The weekend was fun. Went to a brunch. Went to a dinner. Then rather unexpectedly went on a 20 mile bike ride with a friend on Sunday. This past week was somewhat hectic. Today, I tried to do all my life things: did some exercise, cleaned my apartment. Shipped out another bag of stuff to sell on ThredUp (to date, I’ve made $250 which feels kind of fantastic).

Tomorrow, I’ll need to return a library book and probably go for a job in the meantime. Then am making a beet and sweet potato salad to take down to a dinner I’m attending in the peninsula.

It’s now approaching the end of the first quarter of the year. I think things for the most part have been good.

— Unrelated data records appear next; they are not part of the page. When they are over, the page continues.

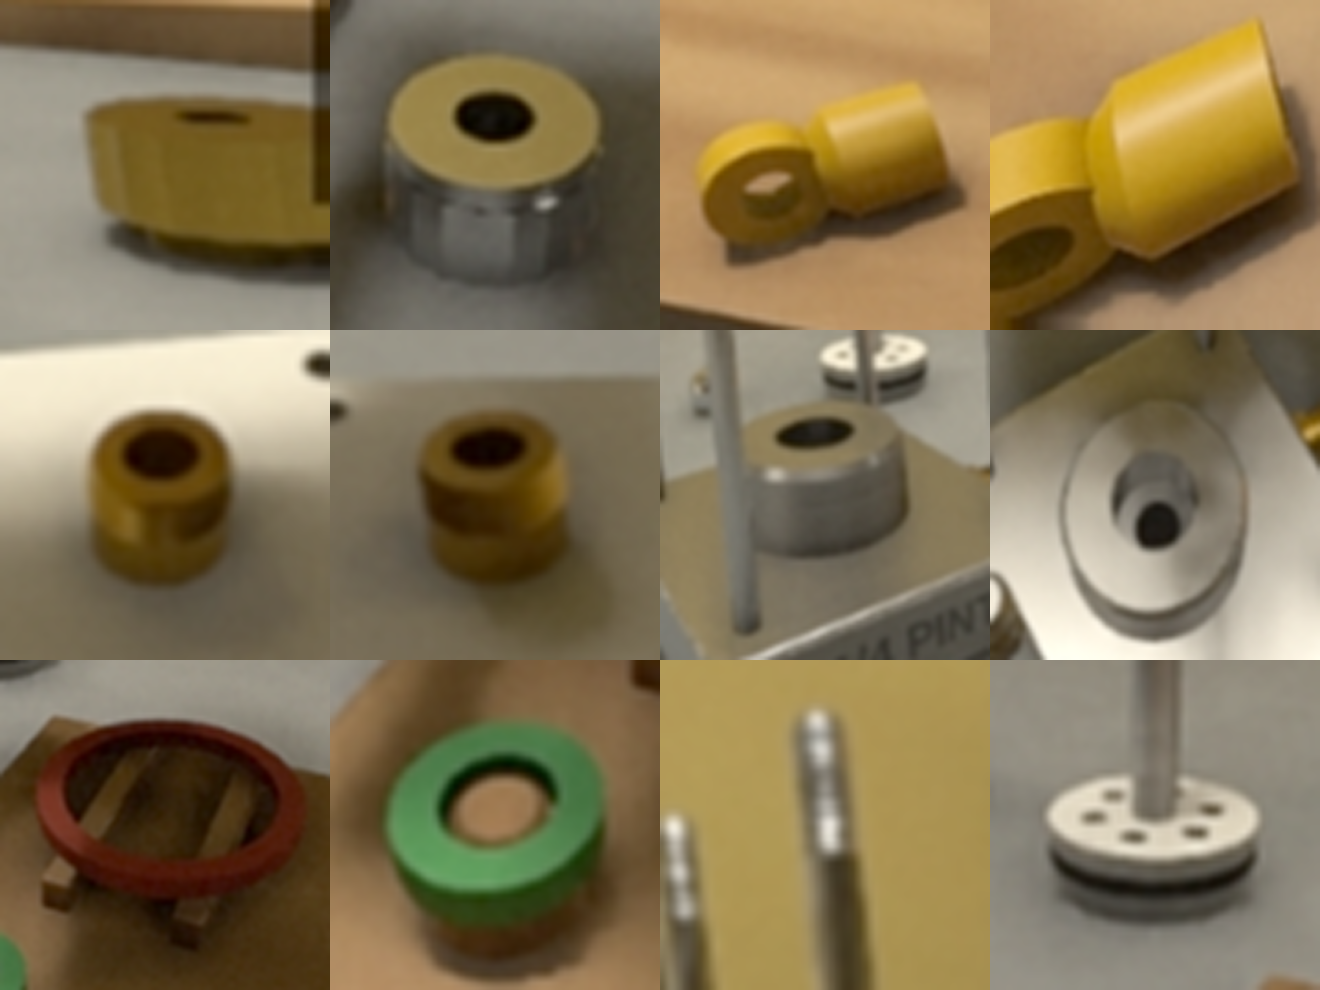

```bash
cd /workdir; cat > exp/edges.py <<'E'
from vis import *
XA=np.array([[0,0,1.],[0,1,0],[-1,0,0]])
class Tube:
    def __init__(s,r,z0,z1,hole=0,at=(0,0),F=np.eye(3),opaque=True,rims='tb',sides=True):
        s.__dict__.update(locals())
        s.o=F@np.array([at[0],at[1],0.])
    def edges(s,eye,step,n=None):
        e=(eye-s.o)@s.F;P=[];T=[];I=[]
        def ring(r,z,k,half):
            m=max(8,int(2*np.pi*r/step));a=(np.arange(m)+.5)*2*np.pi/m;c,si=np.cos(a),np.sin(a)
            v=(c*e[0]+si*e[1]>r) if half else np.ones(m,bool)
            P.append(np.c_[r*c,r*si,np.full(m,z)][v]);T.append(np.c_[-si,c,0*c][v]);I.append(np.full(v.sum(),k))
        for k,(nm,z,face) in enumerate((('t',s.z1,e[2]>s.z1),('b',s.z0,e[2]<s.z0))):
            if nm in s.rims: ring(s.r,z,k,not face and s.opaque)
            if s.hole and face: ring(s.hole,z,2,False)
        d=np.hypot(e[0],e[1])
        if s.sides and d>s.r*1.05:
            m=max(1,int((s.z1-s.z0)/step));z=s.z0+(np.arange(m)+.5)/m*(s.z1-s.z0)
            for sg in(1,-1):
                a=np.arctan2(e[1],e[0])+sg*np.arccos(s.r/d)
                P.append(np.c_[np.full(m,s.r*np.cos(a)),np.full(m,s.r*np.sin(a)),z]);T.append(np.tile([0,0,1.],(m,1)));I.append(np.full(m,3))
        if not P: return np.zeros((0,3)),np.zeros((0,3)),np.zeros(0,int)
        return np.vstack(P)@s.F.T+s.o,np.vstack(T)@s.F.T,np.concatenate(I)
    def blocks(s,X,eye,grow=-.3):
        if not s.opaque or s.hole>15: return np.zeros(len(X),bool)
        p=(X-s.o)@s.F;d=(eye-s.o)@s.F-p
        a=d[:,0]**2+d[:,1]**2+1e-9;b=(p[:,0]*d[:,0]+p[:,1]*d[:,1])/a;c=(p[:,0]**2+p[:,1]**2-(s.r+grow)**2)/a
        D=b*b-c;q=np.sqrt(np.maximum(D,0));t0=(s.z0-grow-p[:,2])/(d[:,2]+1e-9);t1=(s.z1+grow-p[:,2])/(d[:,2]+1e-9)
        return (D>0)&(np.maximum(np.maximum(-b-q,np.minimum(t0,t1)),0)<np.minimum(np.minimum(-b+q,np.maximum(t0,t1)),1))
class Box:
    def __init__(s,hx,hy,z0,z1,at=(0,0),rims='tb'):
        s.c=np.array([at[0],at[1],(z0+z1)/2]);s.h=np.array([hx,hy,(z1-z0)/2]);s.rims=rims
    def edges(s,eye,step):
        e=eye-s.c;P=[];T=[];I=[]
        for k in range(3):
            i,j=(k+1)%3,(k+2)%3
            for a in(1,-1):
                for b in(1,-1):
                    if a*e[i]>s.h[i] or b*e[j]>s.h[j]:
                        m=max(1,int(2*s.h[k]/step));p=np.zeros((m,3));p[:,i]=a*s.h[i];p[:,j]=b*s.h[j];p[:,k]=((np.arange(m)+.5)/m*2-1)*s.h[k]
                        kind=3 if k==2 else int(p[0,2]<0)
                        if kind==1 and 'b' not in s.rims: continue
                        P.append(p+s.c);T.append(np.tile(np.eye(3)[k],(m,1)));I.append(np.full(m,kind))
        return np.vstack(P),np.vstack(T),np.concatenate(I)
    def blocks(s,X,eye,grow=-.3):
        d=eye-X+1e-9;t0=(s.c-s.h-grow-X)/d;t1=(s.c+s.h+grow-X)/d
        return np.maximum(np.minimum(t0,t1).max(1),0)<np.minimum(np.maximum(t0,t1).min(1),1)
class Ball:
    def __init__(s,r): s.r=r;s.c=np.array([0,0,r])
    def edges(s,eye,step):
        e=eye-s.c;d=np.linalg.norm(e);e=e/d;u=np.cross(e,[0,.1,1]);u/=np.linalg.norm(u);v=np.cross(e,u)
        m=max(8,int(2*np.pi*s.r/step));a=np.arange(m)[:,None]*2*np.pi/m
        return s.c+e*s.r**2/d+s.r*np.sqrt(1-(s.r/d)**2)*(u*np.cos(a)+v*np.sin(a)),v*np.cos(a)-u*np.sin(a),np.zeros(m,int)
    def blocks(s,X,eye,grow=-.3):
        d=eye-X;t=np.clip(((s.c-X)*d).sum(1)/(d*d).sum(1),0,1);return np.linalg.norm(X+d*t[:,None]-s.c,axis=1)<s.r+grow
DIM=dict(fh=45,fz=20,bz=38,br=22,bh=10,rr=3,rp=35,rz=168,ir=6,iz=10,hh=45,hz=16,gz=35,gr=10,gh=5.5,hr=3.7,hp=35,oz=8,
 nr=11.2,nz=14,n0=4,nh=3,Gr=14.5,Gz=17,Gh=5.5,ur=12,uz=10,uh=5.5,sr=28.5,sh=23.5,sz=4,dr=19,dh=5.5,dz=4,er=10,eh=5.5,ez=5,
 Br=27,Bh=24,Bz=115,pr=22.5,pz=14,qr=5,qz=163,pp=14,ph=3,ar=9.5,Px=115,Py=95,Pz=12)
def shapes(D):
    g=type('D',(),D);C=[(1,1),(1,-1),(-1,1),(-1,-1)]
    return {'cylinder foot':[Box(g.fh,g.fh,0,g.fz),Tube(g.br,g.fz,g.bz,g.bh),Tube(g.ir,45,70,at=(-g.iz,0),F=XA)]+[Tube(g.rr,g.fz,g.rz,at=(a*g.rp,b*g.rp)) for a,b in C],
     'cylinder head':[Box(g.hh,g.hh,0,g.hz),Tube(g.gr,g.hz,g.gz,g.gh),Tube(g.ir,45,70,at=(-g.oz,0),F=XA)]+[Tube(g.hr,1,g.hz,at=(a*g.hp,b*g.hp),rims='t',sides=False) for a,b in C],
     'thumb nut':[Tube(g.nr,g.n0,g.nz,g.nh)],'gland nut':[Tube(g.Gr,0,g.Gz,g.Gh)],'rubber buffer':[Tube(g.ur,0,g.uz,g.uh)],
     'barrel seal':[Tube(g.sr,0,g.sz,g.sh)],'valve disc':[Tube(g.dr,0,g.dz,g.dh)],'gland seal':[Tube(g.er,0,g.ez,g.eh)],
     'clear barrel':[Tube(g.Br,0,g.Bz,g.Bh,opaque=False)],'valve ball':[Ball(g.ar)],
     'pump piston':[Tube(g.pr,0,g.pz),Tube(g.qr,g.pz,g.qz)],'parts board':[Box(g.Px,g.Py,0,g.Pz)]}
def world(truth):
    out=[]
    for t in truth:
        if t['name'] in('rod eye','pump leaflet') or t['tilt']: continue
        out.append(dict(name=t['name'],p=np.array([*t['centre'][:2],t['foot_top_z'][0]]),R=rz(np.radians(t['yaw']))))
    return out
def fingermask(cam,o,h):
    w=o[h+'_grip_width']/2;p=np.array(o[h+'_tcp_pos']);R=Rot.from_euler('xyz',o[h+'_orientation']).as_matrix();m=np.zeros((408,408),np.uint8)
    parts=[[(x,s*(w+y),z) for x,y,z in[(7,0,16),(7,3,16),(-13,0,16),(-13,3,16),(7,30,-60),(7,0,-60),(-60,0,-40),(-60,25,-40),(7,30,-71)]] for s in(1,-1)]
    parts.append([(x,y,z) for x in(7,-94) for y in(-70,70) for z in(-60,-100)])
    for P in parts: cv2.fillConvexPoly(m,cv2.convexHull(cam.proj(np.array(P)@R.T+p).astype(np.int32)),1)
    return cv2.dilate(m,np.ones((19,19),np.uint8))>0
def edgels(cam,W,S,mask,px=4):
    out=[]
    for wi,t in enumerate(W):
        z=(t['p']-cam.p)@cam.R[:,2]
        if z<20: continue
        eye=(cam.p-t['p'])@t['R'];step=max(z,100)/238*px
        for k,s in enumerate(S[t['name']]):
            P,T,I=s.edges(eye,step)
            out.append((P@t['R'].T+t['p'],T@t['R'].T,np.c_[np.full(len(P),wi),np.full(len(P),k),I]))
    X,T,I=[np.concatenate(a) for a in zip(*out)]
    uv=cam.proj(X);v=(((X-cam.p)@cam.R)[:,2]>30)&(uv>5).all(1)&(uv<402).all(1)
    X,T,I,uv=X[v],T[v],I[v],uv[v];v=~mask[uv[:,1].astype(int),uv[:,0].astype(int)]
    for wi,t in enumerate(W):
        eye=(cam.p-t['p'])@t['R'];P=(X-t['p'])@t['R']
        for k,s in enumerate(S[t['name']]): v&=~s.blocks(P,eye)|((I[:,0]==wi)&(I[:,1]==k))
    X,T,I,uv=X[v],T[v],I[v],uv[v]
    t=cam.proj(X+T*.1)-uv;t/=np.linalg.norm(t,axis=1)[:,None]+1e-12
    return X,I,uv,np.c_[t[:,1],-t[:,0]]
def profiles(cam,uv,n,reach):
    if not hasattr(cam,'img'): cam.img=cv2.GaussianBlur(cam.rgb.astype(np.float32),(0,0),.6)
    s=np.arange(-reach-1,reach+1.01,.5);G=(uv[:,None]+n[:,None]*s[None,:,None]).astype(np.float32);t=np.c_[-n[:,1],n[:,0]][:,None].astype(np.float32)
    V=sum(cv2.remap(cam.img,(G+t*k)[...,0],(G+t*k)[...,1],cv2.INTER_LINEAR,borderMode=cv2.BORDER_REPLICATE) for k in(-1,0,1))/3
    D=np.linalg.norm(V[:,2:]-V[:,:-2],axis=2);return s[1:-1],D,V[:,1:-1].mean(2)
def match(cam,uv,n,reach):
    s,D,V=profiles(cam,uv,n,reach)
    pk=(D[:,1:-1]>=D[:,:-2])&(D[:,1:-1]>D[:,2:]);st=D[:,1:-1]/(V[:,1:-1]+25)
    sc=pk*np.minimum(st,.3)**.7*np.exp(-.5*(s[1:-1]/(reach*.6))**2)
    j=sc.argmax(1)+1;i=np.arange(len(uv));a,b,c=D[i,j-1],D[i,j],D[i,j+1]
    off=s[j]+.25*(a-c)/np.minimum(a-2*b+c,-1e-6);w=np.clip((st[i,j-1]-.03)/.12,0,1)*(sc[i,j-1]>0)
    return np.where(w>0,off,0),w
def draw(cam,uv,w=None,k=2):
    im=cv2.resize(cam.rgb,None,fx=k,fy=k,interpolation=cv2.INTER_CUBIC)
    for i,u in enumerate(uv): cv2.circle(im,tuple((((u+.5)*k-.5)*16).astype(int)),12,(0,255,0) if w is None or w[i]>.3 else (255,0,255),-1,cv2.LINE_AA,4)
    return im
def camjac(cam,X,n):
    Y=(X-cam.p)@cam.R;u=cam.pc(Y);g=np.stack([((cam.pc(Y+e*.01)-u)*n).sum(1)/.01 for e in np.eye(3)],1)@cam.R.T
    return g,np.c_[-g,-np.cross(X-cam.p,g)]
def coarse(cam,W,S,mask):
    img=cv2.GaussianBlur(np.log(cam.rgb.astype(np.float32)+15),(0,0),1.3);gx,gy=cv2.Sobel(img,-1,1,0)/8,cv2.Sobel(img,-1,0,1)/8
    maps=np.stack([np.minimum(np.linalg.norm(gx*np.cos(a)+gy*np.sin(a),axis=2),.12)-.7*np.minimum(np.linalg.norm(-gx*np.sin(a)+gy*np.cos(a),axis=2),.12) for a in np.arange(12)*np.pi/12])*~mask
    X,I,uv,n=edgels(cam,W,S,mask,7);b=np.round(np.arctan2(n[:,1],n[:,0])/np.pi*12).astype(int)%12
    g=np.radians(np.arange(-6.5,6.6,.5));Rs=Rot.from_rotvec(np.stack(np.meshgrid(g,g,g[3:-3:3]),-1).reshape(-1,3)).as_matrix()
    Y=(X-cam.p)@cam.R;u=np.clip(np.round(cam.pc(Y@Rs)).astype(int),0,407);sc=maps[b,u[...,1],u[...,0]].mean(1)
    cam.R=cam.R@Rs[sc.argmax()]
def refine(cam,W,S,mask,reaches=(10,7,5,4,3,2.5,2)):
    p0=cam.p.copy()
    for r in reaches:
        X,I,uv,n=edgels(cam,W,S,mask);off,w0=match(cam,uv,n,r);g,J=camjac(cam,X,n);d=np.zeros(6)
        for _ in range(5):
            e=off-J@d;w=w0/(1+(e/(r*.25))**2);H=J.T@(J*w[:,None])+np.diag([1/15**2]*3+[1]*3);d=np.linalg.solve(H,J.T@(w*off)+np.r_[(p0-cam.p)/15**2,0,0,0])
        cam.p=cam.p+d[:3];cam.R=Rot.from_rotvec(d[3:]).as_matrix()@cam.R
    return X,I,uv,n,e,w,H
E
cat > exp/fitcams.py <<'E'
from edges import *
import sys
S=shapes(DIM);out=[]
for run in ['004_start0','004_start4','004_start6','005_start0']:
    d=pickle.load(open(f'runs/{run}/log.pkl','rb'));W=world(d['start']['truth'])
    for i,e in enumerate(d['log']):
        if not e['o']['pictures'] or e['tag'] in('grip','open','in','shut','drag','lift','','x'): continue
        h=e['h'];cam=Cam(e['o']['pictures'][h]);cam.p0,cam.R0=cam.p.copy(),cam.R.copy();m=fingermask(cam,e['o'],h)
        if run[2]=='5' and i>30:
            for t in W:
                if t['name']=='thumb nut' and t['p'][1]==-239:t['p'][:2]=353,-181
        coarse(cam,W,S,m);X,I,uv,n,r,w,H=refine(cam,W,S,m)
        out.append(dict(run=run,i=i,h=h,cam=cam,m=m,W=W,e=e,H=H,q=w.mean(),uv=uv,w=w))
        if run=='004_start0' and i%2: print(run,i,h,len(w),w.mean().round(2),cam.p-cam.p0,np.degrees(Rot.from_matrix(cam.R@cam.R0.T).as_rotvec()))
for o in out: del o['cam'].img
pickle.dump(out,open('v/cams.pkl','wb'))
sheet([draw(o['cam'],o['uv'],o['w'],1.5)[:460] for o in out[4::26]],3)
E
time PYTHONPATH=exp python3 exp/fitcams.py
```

Work is a bit eh and I need to think long and hard about what it is I am doing. The past couple of weeks have been a bit rough and I am getting a lot of internal push and pull about whether I tough it out or whether I throw in the towel. Life, I have found, is not as stable as I would like for it to be. There are some weeks where it’s crazy busy and then other weeks where I’m a bit bored. And in truth, I’m not totally happy in either. It’d be nicer if there could be more balance.

So there. Not much to report but at least I wrote something. Happy Spring Forward!